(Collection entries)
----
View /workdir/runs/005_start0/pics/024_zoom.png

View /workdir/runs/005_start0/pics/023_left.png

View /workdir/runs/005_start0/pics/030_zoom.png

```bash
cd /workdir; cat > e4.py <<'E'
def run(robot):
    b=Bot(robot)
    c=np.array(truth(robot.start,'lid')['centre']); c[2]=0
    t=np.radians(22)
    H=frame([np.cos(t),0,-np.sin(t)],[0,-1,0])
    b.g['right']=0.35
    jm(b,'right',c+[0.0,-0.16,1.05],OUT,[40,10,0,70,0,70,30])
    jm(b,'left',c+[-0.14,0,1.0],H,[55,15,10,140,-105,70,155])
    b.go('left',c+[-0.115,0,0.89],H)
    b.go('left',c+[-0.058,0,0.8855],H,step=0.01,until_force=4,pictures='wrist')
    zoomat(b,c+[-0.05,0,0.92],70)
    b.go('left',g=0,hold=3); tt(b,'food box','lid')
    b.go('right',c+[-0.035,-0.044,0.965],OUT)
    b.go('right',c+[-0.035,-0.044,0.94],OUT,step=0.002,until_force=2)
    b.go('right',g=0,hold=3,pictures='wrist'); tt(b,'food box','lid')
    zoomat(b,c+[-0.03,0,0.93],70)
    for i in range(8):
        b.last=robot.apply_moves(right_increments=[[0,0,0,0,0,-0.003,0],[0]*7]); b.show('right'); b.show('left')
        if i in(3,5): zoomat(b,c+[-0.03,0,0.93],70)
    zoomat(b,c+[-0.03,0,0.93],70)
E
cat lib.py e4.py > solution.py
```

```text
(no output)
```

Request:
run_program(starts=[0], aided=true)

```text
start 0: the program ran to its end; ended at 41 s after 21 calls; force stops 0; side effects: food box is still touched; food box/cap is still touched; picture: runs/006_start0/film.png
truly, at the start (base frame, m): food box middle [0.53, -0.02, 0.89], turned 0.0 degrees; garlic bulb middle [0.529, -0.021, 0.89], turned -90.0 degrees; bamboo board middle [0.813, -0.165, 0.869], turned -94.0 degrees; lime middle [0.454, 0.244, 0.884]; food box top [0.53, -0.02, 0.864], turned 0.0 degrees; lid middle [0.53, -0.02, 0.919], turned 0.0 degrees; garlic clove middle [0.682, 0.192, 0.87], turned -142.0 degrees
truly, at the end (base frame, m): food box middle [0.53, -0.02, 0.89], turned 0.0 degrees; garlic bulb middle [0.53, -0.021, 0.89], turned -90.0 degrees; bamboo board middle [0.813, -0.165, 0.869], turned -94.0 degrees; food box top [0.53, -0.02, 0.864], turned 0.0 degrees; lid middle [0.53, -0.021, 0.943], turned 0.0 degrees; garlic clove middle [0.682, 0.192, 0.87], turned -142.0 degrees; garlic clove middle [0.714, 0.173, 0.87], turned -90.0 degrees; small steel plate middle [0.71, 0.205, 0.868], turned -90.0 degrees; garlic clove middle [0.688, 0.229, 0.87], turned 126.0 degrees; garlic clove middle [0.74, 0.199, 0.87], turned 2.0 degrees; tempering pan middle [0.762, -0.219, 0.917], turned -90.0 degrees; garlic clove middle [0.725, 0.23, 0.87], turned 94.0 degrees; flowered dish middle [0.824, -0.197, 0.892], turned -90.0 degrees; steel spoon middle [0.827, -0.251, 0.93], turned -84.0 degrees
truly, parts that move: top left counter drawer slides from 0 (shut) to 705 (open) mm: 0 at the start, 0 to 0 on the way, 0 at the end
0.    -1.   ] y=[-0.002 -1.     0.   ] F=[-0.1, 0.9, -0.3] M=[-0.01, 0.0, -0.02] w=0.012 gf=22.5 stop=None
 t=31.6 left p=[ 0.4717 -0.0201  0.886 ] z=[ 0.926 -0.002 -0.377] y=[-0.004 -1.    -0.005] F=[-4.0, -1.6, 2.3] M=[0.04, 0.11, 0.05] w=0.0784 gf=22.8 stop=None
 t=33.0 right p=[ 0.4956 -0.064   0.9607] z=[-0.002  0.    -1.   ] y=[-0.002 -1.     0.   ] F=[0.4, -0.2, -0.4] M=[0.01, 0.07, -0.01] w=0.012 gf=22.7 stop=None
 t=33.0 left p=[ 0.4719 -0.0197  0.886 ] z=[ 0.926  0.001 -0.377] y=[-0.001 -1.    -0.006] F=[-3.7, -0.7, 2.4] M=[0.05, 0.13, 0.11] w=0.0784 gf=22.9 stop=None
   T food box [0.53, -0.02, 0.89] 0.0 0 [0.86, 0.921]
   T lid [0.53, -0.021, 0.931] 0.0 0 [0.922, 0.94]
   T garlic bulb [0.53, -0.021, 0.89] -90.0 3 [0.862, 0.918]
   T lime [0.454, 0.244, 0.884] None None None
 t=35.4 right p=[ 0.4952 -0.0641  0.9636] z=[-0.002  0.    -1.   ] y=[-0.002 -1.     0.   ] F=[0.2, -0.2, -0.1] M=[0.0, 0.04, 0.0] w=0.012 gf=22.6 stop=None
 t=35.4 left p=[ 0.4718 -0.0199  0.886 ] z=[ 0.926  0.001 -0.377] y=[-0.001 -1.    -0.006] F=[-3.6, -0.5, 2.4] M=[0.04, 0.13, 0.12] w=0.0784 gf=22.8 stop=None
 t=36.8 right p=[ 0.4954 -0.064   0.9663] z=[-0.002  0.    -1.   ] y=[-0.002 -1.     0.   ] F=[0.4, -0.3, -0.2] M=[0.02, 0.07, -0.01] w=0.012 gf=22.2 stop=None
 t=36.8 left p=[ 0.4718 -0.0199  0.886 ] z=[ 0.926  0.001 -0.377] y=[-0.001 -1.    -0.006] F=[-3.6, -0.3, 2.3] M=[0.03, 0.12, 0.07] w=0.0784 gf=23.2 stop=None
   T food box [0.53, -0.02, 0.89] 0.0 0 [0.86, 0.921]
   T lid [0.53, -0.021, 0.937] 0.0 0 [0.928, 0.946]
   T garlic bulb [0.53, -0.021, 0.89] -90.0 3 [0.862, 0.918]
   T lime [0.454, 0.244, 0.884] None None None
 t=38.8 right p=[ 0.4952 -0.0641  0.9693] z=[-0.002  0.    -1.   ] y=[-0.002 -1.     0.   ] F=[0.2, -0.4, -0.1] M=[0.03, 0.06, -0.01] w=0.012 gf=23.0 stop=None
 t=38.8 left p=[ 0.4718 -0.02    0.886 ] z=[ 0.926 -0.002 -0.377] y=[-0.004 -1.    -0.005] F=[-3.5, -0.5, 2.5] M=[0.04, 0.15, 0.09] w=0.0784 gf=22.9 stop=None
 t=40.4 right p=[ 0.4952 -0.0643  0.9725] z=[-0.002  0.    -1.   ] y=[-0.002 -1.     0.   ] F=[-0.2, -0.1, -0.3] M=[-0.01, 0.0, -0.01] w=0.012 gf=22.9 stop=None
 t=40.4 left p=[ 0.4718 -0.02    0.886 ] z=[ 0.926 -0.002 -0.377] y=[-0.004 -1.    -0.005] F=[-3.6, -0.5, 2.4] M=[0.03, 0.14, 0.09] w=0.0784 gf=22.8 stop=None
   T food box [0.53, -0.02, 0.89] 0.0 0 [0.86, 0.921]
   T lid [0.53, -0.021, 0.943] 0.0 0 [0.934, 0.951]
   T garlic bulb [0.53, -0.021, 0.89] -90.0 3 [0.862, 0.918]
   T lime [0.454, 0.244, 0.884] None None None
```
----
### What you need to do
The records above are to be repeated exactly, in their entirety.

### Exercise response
View /workdir/runs/005_start0/pics/024_zoom.png

View /workdir/runs/005_start0/pics/023_left.png

View /workdir/runs/005_start0/pics/030_zoom.png

```bash
cd /workdir; cat > e4.py <<'E'
def run(robot):
    b=Bot(robot)
    c=np.array(truth(robot.start,'lid')['centre']); c[2]=0
    t=np.radians(22)
    H=frame([np.cos(t),0,-np.sin(t)],[0,-1,0])
    b.g['right']=0.35
    jm(b,'right',c+[0.0,-0.16,1.05],OUT,[40,10,0,70,0,70,30])
    jm(b,'left',c+[-0.14,0,1.0],H,[55,15,10,140,-105,70,155])
    b.go('left',c+[-0.115,0,0.89],H)
    b.go('left',c+[-0.058,0,0.8855],H,step=0.01,until_force=4,pictures='wrist')
    zoomat(b,c+[-0.05,0,0.92],70)
    b.go('left',g=0,hold=3); tt(b,'food box','lid')
    b.go('right',c+[-0.035,-0.044,0.965],OUT)
    b.go('right',c+[-0.035,-0.044,0.94],OUT,step=0.002,until_force=2)
    b.go('right',g=0,hold=3,pictures='wrist'); tt(b,'food box','lid')
    zoomat(b,c+[-0.03,0,0.93],70)
    for i in range(8):
        b.last=robot.apply_moves(right_increments=[[0,0,0,0,0,-0.003,0],[0]*7]); b.show('right'); b.show('left')
        if i in(3,5): zoomat(b,c+[-0.03,0,0.93],70)
    zoomat(b,c+[-0.03,0,0.93],70)
E
cat lib.py e4.py > solution.py
```

```text
(no output)
```

Request:
run_program(starts=[0], aided=true)

```text
start 0: the program ran to its end; ended at 41 s after 21 calls; force stops 0; side effects: food box is still touched; food box/cap is still touched; picture: runs/006_start0/film.png
truly, at the start (base frame, m): food box middle [0.53, -0.02, 0.89], turned 0.0 degrees; garlic bulb middle [0.529, -0.021, 0.89], turned -90.0 degrees; bamboo board middle [0.813, -0.165, 0.869], turned -94.0 degrees; lime middle [0.454, 0.244, 0.884]; food box top [0.53, -0.02, 0.864], turned 0.0 degrees; lid middle [0.53, -0.02, 0.919], turned 0.0 degrees; garlic clove middle [0.682, 0.192, 0.87], turned -142.0 degrees
truly, at the end (base frame, m): food box middle [0.53, -0.02, 0.89], turned 0.0 degrees; garlic bulb middle [0.53, -0.021, 0.89], turned -90.0 degrees; bamboo board middle [0.813, -0.165, 0.869], turned -94.0 degrees; food box top [0.53, -0.02, 0.864], turned 0.0 degrees; lid middle [0.53, -0.021, 0.943], turned 0.0 degrees; garlic clove middle [0.682, 0.192, 0.87], turned -142.0 degrees; garlic clove middle [0.714, 0.173, 0.87], turned -90.0 degrees; small steel plate middle [0.71, 0.205, 0.868], turned -90.0 degrees; garlic clove middle [0.688, 0.229, 0.87], turned 126.0 degrees; garlic clove middle [0.74, 0.199, 0.87], turned 2.0 degrees; tempering pan middle [0.762, -0.219, 0.917], turned -90.0 degrees; garlic clove middle [0.725, 0.23, 0.87], turned 94.0 degrees; flowered dish middle [0.824, -0.197, 0.892], turned -90.0 degrees; steel spoon middle [0.827, -0.251, 0.93], turned -84.0 degrees
truly, parts that move: top left counter drawer slides from 0 (shut) to 705 (open) mm: 0 at the start, 0 to 0 on the way, 0 at the end
0.    -1.   ] y=[-0.002 -1.     0.   ] F=[-0.1, 0.9, -0.3] M=[-0.01, 0.0, -0.02] w=0.012 gf=22.5 stop=None
 t=31.6 left p=[ 0.4717 -0.0201  0.886 ] z=[ 0.926 -0.002 -0.377] y=[-0.004 -1.    -0.005] F=[-4.0, -1.6, 2.3] M=[0.04, 0.11, 0.05] w=0.0784 gf=22.8 stop=None
 t=33.0 right p=[ 0.4956 -0.064   0.9607] z=[-0.002  0.    -1.   ] y=[-0.002 -1.     0.   ] F=[0.4, -0.2, -0.4] M=[0.01, 0.07, -0.01] w=0.012 gf=22.7 stop=None
 t=33.0 left p=[ 0.4719 -0.0197  0.886 ] z=[ 0.926  0.001 -0.377] y=[-0.001 -1.    -0.006] F=[-3.7, -0.7, 2.4] M=[0.05, 0.13, 0.11] w=0.0784 gf=22.9 stop=None
   T food box [0.53, -0.02, 0.89] 0.0 0 [0.86, 0.921]
   T lid [0.53, -0.021, 0.931] 0.0 0 [0.922, 0.94]
   T garlic bulb [0.53, -0.021, 0.89] -90.0 3 [0.862, 0.918]
   T lime [0.454, 0.244, 0.884] None None None
 t=35.4 right p=[ 0.4952 -0.0641  0.9636] z=[-0.002  0.    -1.   ] y=[-0.002 -1.     0.   ] F=[0.2, -0.2, -0.1] M=[0.0, 0.04, 0.0] w=0.012 gf=22.6 stop=None
 t=35.4 left p=[ 0.4718 -0.0199  0.886 ] z=[ 0.926  0.001 -0.377] y=[-0.001 -1.    -0.006] F=[-3.6, -0.5, 2.4] M=[0.04, 0.13, 0.12] w=0.0784 gf=22.8 stop=None
 t=36.8 right p=[ 0.4954 -0.064   0.9663] z=[-0.002  0.    -1.   ] y=[-0.002 -1.     0.   ] F=[0.4, -0.3, -0.2] M=[0.02, 0.07, -0.01] w=0.012 gf=22.2 stop=None
 t=36.8 left p=[ 0.4718 -0.0199  0.886 ] z=[ 0.926  0.001 -0.377] y=[-0.001 -1.    -0.006] F=[-3.6, -0.3, 2.3] M=[0.03, 0.12, 0.07] w=0.0784 gf=23.2 stop=None
   T food box [0.53, -0.02, 0.89] 0.0 0 [0.86, 0.921]
   T lid [0.53, -0.021, 0.937] 0.0 0 [0.928, 0.946]
   T garlic bulb [0.53, -0.021, 0.89] -90.0 3 [0.862, 0.918]
   T lime [0.454, 0.244, 0.884] None None None
 t=38.8 right p=[ 0.4952 -0.0641  0.9693] z=[-0.002  0.    -1.   ] y=[-0.002 -1.     0.   ] F=[0.2, -0.4, -0.1] M=[0.03, 0.06, -0.01] w=0.012 gf=23.0 stop=None
 t=38.8 left p=[ 0.4718 -0.02    0.886 ] z=[ 0.926 -0.002 -0.377] y=[-0.004 -1.    -0.005] F=[-3.5, -0.5, 2.5] M=[0.04, 0.15, 0.09] w=0.0784 gf=22.9 stop=None
 t=40.4 right p=[ 0.4952 -0.0643  0.9725] z=[-0.002  0.    -1.   ] y=[-0.002 -1.     0.   ] F=[-0.2, -0.1, -0.3] M=[-0.01, 0.0, -0.01] w=0.012 gf=22.9 stop=None
 t=40.4 left p=[ 0.4718 -0.02    0.886 ] z=[ 0.926 -0.002 -0.377] y=[-0.004 -1.    -0.005] F=[-3.6, -0.5, 2.4] M=[0.03, 0.14, 0.09] w=0.0784 gf=22.8 stop=None
   T food box [0.53, -0.02, 0.89] 0.0 0 [0.86, 0.921]
   T lid [0.53, -0.021, 0.943] 0.0 0 [0.934, 0.951]
   T garlic bulb [0.53, -0.021, 0.89] -90.0 3 [0.862, 0.918]
   T lime [0.454, 0.244, 0.884] None None None
```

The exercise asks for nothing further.